Whitacre composed those songs in response to a 1996 request for a set of “troubadour songs.” For the texts, he asked his future wife, Hila Pitman, for five poems in her native language. The songs Whitacre produced were all shaped by the great tradition of dark Hebrew melody. The third song replicates the tolling of bells with an effective touch of aleatoric writing— a technique in which the composer lets chance or the performers’ impulses determine some of the final form. The finale begins with the violin suggesting Middle Eastern instruments as the chorus launches into a swaying, very Hebraic setting. The text of the final poem begins
He was full of tenderness.
She was very hard.
and continues the role reversal:
And as much as she tried to stay thus,
Simply and with no good reason,
He took her into himself,
And set her down in the softest, softest place.

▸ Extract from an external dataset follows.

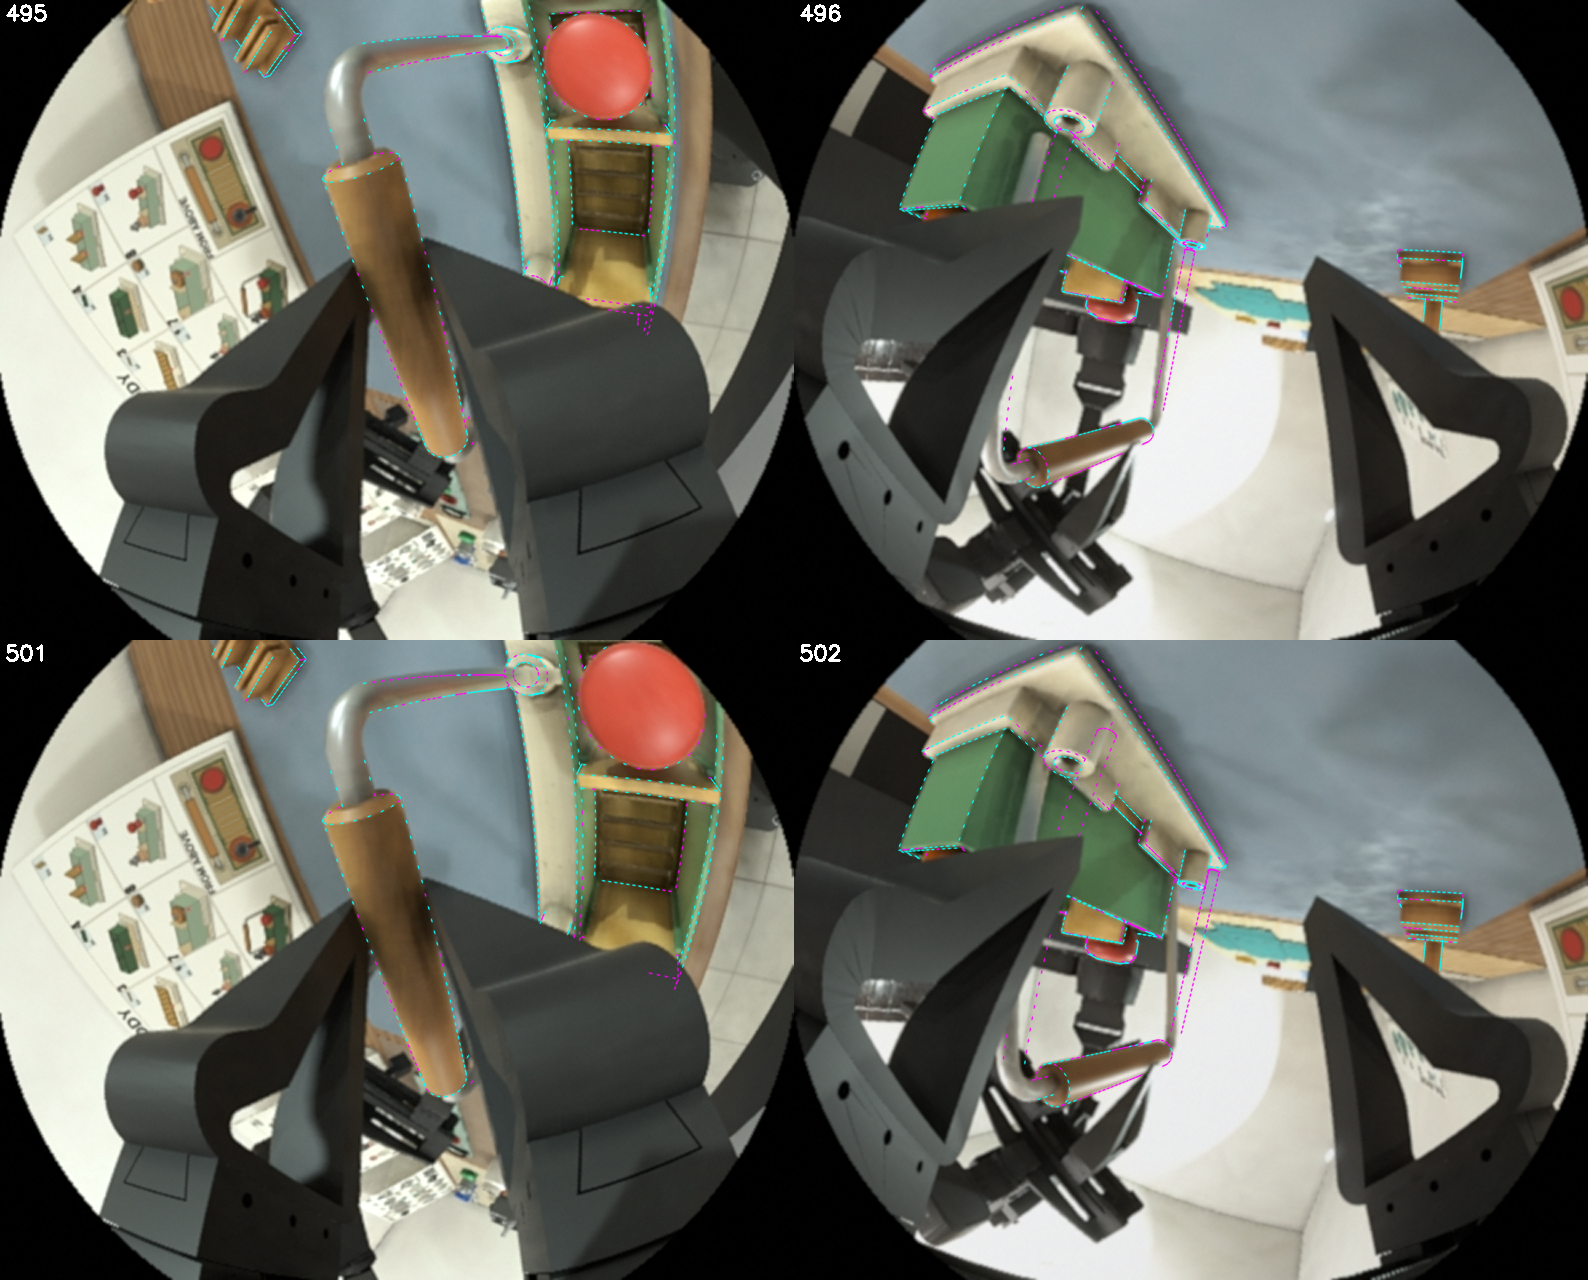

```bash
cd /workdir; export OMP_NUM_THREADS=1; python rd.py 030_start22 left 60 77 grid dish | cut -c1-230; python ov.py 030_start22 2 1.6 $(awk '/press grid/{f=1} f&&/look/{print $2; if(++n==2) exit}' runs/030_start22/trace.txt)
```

The love story had a happy ending. Eight years later, to mark their seventh anniversary, Whitacre composed the next item on the program: a simple, serene setting of a marital blessing by a medieval Sufi mystic, Jalal al-Din Rumi.
From Leonardo da Vinci’s notebooks
The heart of the dream motif was Leonardo Dreams of His Flying Machine, with a text by a choral singer-poet, Charles Anthony Silvestri, that incorporates Latin quotes from Leonardo da Vinci’s notebooks. The opening was a good example of a setting that jumped around without much regard for the text— though Whitacre may have been portraying the confusion of the dream state. Leonardo sounded melodramatic and overdone in parts of the other sections. But the complex, airily textured ending evoked a fantasy of personal flight that was worth waiting for.
When David Heard showed the composer has guts. David’s lament for his son Absalom has received some of the greatest settings in musical history. Whitacre met the challenge with an artful, moving setting that made heavy use of speech rhythms. It was followed by a piece about water and night, and the concert ended with a big finish, complete with clapping, percussion and silvery cowbells, built around a Spanish text that charts the passage from drought to cloudburst.
When the applause faded, Glandorf finished the afternoon with an encore guaranteed to raise three good laughs: Whitacre’s settings of three of Ogden Nash’s short poems about animals. In spite of a lapse here and there, Whitacre is obviously a talented, creative composer blessed with a happy ability to pick texts that are so good, the words alone could carry many of his pieces.